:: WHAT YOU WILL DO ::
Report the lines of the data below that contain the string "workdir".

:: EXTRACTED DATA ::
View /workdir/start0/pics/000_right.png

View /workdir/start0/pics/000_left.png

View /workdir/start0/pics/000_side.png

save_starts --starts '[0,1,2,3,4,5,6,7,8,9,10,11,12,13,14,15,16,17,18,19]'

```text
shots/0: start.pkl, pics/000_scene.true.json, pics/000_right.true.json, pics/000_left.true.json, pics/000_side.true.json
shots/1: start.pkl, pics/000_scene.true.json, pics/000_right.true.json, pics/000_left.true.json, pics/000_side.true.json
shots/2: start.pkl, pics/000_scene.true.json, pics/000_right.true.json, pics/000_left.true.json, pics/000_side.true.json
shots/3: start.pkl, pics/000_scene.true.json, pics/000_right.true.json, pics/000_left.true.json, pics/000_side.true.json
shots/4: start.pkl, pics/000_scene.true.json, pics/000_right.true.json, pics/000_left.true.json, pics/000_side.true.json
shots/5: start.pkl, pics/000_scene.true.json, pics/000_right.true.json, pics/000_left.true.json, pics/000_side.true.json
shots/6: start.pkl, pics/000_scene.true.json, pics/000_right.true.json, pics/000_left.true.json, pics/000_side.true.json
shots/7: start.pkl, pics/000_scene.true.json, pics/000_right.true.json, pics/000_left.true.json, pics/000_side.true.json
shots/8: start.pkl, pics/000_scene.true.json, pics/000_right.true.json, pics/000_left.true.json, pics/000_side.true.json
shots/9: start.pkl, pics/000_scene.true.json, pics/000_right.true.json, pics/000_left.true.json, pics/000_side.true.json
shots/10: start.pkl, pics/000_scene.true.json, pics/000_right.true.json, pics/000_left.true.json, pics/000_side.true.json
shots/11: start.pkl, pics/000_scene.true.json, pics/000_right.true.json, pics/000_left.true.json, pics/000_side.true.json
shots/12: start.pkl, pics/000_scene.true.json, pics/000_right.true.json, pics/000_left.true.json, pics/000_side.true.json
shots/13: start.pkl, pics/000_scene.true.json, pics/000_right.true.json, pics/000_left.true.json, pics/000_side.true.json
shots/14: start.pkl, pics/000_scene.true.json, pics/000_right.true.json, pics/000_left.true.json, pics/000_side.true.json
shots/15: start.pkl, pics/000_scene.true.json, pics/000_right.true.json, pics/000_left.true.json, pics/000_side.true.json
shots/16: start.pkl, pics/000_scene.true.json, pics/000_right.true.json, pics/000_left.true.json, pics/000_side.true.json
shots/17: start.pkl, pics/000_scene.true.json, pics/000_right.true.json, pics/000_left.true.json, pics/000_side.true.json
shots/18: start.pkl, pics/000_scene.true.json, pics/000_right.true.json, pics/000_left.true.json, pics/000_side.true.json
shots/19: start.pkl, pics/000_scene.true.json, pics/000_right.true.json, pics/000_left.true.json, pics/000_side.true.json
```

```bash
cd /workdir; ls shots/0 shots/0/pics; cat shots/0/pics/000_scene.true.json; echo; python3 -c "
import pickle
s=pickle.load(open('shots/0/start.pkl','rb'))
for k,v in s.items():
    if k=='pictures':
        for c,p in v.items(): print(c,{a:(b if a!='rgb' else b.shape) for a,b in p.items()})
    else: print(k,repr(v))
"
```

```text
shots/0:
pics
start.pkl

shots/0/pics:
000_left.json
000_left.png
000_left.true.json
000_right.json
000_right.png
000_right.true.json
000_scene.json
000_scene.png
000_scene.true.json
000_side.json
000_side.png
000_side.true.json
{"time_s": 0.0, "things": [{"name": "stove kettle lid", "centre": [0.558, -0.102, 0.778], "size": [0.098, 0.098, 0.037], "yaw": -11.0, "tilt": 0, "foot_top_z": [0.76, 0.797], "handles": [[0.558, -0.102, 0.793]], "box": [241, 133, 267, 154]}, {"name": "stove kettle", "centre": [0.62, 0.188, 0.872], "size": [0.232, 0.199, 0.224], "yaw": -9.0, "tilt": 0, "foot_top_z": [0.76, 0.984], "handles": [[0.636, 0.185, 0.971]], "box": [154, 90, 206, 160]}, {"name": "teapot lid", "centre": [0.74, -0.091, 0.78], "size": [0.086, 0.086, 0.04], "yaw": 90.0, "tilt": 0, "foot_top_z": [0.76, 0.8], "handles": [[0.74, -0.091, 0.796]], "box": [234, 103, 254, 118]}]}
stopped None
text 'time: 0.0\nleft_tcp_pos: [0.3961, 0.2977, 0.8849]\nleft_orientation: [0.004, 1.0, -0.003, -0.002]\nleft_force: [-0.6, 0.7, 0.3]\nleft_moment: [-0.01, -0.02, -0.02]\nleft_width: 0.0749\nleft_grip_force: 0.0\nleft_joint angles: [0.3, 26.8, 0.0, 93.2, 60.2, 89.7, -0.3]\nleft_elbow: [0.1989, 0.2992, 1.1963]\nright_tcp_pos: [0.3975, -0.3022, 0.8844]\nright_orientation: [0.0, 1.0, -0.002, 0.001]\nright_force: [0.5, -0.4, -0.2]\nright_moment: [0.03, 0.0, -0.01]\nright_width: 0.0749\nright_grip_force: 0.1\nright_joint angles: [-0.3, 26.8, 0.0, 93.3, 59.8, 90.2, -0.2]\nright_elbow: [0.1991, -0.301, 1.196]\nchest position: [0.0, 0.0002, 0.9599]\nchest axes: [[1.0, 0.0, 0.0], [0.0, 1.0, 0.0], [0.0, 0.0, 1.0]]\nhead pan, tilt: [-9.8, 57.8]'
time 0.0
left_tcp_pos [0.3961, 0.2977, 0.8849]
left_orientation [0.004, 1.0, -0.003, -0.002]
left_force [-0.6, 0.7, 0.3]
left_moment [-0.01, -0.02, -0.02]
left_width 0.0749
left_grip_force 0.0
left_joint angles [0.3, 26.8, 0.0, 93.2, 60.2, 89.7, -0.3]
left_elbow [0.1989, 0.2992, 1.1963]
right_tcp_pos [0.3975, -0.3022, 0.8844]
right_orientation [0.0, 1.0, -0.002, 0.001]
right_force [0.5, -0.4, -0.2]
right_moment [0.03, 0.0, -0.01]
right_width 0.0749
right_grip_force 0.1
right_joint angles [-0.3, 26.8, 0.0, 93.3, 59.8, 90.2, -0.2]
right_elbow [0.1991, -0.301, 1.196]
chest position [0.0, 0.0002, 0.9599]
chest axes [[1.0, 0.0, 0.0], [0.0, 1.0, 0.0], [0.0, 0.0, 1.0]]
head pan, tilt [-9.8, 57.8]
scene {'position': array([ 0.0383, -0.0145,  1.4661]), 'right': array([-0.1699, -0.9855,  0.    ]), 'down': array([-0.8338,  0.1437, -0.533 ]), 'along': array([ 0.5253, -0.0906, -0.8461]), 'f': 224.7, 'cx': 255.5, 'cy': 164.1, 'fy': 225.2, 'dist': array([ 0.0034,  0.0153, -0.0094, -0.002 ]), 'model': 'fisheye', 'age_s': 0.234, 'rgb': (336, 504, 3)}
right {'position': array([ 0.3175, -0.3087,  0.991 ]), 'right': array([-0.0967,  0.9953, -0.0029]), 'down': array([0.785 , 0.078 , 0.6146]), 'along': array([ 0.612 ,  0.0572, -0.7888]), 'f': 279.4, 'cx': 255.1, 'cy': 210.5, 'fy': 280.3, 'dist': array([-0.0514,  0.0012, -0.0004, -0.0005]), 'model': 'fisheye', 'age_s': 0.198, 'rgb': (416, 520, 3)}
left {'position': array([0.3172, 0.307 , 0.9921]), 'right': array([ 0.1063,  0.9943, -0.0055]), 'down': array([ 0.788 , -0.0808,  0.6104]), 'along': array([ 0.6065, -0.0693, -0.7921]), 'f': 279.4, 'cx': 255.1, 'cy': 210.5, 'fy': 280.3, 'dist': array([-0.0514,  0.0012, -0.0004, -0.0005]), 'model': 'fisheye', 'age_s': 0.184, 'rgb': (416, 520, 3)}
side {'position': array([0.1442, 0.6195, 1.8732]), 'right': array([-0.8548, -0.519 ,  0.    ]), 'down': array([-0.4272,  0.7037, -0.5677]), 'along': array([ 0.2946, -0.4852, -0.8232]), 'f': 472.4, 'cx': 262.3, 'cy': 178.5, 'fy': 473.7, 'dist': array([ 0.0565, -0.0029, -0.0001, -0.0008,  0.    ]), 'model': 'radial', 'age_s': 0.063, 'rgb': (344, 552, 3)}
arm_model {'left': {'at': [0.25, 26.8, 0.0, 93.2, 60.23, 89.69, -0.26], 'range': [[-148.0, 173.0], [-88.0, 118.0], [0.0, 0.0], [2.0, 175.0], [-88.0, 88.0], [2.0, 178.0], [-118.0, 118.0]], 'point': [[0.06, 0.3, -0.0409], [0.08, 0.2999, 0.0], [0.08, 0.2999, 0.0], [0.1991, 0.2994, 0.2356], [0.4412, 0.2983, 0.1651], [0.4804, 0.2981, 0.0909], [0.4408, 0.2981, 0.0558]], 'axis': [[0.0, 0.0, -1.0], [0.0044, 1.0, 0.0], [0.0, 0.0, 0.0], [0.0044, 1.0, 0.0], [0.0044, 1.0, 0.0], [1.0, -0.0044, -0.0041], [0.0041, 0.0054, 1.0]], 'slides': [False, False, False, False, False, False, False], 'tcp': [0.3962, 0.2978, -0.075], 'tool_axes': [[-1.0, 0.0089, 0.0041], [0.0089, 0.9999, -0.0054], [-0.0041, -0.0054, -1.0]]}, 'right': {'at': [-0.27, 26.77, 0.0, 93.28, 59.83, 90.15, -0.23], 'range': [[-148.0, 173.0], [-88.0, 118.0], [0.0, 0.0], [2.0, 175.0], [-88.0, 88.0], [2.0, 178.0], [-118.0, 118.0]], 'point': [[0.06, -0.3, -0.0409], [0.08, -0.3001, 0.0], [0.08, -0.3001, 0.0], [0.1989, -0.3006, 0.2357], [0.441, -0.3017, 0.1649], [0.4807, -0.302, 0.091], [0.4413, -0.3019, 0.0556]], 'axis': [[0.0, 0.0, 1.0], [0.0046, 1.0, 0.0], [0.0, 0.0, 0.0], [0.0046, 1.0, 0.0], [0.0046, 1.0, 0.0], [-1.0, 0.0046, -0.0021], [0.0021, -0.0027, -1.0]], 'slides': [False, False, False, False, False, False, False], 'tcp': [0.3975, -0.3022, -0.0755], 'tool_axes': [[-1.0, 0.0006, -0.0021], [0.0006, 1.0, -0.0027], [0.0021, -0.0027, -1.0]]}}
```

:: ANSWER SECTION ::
View /workdir/start0/pics/000_right.png
View /workdir/start0/pics/000_left.png
View /workdir/start0/pics/000_side.png
cd /workdir; ls shots/0 shots/0/pics; cat shots/0/pics/000_scene.true.json; echo; python3 -c "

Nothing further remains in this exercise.